Beginning with the third month of therapy and during 3 years of follow-up, there was an increase in biochemical markers of bone formation (bone fraction of alkaline phosphatase and C-terminal propeptide of procollagen type I) and a decrease in bone resorption markers (cross-linked C-terminal and N-terminal telopeptides in urine) compared with placebo.
For strontium ranelate secondary effect in relation to the main pharmacological properties is a slight decrease in serum calcium and parathyroid hormone concentrations,as well as an increase in the concentration of phosphorus in the blood and the activity of total alkaline phosphatase, which, however, is not accompanied by any clinical effects.
Treatment of postmenopausal osteoporosis
Risk factors for postmenopausal osteoporosis include decreased bone mass, decreased BMD, early menopause, history of smoking, and familial osteoporosis burden.
One of the most clinically significant complications of osteoporosis is the development of fractures, with the risk of fractures increasing with an increase in the number of risk factors.
In clinical trials involving more than 6.5 thousand postmenopausal women with documented osteoporosis, the effect of strontium ranelate on the prevention of fractures was studied.
It was shown that the use of strontium ranelate reduced the relative risk of new vertebral fractures by 41% after 3 years of therapy. This effect became reliable, beginning with the first year of therapy. The relative risk of vertebral fractures accompanied by clinical manifestations (defined as fractures with development of pain syndrome and / or a decrease in the patient's growth by at least 1 cm) decreased by 38%.Also, strontium ranelate therapy compared with placebo significantly reduced the number of patients whose growth decreased by 1 cm or more. The effectiveness of strontium ranelate application in reducing the risk of new vertebral fractures was confirmed, including in patients who did not have a history of fractures associated with osteoporosis.

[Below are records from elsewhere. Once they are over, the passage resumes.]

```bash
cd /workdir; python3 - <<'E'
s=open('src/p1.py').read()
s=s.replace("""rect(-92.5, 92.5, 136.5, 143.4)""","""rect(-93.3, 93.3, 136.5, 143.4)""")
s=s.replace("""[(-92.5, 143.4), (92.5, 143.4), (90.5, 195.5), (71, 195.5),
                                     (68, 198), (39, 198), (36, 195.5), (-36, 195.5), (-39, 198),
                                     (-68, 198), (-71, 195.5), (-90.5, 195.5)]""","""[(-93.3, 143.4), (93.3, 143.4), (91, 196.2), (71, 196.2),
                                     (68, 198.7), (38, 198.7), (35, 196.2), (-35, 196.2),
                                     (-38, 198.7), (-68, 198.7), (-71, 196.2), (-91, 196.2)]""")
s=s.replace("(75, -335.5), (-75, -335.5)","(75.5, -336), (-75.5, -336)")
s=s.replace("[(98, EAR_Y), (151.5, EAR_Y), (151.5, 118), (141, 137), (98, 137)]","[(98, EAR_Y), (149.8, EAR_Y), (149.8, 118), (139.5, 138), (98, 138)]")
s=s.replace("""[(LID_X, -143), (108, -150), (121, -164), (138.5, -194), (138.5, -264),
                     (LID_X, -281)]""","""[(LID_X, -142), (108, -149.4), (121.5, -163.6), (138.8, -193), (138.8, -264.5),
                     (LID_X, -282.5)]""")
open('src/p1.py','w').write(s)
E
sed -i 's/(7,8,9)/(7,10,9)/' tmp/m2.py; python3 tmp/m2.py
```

In a retrospective analysis, it was shown that in patients with a history of fractures and with an index of BMD of the lumbar vertebrae and / or femoral neck indicating osteopenia, the use of strontium ranelate for 3 years reduced the risk of a first vertebral fracture by 72%.
In the group of patients with a high risk of fracture (value of the T-criterion of the BMD index of the femoral neck within <3 ° C) over the age of 74, the intake of strontium ranelate for 3 years reduced the risk of fracture of the femur by 36% compared to the group of patients receiving placebo.
Treatment of osteoporosis in men
The efficacy of strontium ranelate for the treatment of osteoporosis in men was demonstrated in a two-year clinical trial involving 243 patients with a high risk of fracture (mean age of the patients
was 72.7 years, the average value of the T-criterion of the MSCT of the lumbar spine was 2.6; 28% with vertebral fractures in the anamnesis).
During the study, patients received calcium (1000 mg / day) and vitamin D (800 IU / day).
A statistically significant increase in BMD was observed 6 months after initiation of therapy (compared with placebo).
After 12 months of treatment with strontium ranelate, a statistically significant increase in the mean BMD of the lumbar spine was shown (the main efficacy criterion was 5.32%, p <0.001), similar values were noted in studies on the effects of strontium ranelate on the prevention of fractures in postmenopausal women.
A statistically significant increase in the BMD of the femoral neck and BMD index of the femur (p <0.001) was observed 12 months after the start of strontium therapy with ranelate.